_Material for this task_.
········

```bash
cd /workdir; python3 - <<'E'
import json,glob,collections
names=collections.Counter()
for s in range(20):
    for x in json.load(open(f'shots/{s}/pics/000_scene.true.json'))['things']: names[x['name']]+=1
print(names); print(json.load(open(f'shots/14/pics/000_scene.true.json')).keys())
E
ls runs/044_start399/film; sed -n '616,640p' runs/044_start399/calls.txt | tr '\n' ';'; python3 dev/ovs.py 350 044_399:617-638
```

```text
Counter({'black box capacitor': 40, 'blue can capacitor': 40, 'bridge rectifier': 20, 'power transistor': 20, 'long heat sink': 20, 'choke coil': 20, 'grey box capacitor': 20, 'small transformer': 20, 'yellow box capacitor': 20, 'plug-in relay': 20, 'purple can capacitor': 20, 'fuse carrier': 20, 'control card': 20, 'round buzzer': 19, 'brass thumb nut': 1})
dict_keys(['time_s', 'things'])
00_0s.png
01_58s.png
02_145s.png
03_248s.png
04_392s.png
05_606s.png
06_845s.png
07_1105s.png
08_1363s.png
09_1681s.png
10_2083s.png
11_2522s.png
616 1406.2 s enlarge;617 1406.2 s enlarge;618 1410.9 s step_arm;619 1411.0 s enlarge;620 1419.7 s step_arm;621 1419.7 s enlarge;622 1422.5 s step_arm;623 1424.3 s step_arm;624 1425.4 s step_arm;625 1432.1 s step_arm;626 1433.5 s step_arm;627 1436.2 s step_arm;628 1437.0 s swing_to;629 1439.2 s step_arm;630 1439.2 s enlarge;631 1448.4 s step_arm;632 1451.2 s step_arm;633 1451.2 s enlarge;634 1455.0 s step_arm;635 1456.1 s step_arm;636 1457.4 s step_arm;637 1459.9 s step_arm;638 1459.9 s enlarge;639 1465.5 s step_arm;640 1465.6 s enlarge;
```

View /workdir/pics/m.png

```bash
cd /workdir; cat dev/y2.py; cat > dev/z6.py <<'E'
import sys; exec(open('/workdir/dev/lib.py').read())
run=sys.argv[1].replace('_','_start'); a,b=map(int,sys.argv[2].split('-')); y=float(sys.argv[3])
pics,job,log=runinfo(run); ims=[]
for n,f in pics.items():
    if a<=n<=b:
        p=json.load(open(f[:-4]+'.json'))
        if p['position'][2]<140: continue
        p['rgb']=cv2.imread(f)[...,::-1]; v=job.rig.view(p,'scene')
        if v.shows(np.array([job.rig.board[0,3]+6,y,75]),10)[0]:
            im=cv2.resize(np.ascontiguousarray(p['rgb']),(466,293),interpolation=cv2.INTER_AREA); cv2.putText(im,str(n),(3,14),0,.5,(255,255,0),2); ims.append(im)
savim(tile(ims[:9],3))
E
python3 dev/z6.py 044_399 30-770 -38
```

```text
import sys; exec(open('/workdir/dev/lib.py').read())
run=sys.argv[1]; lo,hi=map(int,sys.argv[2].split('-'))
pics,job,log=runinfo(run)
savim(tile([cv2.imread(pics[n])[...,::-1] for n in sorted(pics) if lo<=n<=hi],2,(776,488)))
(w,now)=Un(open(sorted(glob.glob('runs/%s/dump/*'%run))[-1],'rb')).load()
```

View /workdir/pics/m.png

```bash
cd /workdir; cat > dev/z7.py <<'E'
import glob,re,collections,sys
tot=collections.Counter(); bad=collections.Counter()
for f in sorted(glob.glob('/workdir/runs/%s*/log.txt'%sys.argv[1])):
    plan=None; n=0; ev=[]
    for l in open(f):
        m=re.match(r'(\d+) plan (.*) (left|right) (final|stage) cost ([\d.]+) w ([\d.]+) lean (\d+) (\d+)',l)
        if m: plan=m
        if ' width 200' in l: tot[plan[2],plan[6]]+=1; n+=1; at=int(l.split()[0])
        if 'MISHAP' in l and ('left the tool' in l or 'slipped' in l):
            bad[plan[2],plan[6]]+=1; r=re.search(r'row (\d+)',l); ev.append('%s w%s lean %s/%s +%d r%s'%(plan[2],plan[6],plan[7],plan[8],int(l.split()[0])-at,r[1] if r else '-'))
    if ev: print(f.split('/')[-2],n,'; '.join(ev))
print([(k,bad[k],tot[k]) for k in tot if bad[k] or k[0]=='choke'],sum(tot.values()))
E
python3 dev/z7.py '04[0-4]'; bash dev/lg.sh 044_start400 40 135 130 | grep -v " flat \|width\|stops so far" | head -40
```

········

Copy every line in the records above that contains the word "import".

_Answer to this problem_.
import json,glob,collections
import sys; exec(open('/workdir/dev/lib.py').read())
import sys; exec(open('/workdir/dev/lib.py').read())
import glob,re,collections,sys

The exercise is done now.